To make a tureenful, take a couple of middling-sized onions, cut them in half, and cross your knife over them two or three times; put two ounces of butter into a stew-pan[208] when it is melted, put in the onions, stir them about till they are lightly browned; cut into pieces three pounds of unskinned eels, put them into your stew-pan, and shake them over the fire for five minutes; then add three quarts of boiling water, and when they come to a boil, take the scum off very clean; then put in a quarter of an ounce of the green leaves (not dried) of winter savoury, the same of lemon thyme, and twice the quantity of parsley, two drachms of allspice, the same of black pepper; cover it close, and let it boil gently for two hours; then strain it off, and skim it very clean.
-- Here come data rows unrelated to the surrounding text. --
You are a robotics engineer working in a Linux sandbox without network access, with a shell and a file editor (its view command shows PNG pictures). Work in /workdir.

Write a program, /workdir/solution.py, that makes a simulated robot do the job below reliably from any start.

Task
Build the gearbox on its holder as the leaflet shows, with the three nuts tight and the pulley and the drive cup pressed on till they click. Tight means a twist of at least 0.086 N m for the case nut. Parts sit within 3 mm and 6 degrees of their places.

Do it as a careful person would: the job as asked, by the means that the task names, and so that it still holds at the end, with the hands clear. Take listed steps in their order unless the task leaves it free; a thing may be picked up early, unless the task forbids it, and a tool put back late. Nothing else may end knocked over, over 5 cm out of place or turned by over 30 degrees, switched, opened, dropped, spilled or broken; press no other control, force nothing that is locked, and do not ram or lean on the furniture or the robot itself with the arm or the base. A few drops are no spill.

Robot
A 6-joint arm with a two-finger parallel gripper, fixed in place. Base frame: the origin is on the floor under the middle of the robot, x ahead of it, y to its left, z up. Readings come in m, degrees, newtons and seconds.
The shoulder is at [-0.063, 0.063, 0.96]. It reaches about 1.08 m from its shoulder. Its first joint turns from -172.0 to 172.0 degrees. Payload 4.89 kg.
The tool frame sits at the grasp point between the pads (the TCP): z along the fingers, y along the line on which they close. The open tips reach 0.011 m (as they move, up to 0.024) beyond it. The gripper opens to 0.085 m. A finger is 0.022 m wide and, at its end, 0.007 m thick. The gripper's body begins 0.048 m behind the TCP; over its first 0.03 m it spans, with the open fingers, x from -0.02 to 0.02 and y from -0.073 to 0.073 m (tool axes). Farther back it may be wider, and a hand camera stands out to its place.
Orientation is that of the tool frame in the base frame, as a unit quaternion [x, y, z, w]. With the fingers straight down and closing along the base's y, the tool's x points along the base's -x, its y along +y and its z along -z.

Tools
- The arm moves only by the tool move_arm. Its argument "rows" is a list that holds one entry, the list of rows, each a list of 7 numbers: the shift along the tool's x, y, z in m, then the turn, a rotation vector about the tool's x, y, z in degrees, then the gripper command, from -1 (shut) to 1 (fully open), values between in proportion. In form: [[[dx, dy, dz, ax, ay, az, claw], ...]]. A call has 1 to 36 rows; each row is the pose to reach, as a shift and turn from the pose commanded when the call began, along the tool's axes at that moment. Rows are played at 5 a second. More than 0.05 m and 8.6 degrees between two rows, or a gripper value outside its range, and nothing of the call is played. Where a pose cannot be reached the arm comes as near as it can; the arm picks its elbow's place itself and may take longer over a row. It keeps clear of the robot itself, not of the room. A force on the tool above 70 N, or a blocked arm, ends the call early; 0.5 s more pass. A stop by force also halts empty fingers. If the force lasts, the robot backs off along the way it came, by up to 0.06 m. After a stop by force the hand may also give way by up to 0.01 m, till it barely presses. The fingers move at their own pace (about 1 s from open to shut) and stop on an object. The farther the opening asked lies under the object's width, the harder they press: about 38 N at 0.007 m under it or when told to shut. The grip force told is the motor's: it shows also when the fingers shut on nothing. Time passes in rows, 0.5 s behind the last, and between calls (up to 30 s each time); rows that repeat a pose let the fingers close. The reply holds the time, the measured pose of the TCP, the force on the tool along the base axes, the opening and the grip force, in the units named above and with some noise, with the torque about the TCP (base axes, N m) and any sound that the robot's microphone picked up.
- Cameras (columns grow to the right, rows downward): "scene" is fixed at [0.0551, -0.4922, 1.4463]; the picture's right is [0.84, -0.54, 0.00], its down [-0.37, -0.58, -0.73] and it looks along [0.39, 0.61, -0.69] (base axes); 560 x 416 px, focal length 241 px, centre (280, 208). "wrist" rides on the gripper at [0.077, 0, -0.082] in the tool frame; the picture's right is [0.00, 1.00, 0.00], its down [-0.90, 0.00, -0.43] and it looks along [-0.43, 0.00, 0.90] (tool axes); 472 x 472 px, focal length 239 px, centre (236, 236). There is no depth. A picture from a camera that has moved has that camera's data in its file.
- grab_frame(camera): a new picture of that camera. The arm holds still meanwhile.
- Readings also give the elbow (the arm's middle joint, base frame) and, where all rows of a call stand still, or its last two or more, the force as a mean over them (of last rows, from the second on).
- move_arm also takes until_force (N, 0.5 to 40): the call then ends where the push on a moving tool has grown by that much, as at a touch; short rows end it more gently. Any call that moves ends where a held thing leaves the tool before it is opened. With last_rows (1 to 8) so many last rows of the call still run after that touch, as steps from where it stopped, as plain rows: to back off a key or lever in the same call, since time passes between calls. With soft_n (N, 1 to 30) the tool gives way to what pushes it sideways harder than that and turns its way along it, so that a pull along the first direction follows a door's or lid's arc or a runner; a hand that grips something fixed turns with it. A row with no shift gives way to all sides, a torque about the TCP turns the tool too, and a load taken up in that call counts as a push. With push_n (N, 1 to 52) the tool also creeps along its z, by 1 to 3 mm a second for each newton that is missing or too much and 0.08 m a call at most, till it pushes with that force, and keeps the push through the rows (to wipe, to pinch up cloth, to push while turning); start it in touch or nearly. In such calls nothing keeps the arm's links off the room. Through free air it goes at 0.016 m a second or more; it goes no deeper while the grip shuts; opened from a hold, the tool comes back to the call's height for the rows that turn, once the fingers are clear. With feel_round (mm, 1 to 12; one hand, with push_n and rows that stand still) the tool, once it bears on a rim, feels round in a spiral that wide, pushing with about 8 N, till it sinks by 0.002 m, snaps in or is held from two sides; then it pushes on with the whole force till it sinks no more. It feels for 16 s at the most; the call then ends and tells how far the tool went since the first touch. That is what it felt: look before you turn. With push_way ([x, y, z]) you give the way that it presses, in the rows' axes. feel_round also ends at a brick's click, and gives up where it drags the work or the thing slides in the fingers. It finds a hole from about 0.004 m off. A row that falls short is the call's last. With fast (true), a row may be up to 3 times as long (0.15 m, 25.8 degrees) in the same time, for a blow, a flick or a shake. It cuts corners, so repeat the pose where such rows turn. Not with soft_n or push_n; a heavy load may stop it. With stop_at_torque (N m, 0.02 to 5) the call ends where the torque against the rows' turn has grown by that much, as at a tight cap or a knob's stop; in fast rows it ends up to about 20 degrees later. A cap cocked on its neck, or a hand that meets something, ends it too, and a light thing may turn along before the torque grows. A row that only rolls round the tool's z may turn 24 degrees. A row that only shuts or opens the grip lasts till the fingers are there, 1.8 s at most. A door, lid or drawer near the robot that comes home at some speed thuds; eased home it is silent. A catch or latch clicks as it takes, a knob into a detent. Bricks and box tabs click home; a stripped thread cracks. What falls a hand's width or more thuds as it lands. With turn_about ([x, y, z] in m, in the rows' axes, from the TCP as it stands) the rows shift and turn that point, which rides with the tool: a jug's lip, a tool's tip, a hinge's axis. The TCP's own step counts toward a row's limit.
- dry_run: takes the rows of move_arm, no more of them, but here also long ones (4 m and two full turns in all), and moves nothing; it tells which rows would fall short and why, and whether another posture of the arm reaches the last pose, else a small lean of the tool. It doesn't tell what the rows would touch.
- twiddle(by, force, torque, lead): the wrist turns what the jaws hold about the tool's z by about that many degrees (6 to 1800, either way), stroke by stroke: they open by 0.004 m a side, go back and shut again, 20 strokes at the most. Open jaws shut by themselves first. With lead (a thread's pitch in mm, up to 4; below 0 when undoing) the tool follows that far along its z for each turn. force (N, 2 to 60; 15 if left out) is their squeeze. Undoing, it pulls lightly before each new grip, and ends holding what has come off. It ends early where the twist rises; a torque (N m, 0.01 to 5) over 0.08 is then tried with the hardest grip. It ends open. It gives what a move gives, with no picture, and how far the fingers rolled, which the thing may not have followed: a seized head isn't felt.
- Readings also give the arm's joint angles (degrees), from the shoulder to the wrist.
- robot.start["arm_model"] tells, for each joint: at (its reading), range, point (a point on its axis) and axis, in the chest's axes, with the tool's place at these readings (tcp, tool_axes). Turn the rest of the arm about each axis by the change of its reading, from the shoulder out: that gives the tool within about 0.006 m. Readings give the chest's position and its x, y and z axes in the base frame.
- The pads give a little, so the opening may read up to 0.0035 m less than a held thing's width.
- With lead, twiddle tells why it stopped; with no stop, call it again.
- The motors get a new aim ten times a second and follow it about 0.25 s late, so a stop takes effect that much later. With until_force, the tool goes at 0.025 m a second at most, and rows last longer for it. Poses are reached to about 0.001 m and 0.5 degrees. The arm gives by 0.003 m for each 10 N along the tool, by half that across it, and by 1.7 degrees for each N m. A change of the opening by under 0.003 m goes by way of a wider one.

To thicken it, put three ounces of butter into a clean stew-pan; when it is melted, stir in as much flour as will make it of a stiff paste, then add the liquor by degrees; let it simmer for ten minutes, and pass it through a sieve; then put your soup on in a clean stew-pan, and have ready some little square pieces of fish fried of a nice light brown, either eels, soles, plaice, or skate will do; the fried fish should be added about ten minutes before the soup is served up. Forcemeat balls (Nos. 375, 378, &c.) are sometimes added.
Obs. Excellent fish soups may be made with a cod’s skull, or skate, or flounders, &c. boiled in no more water than will just cover them, and the liquor thickened with oatmeal, &c.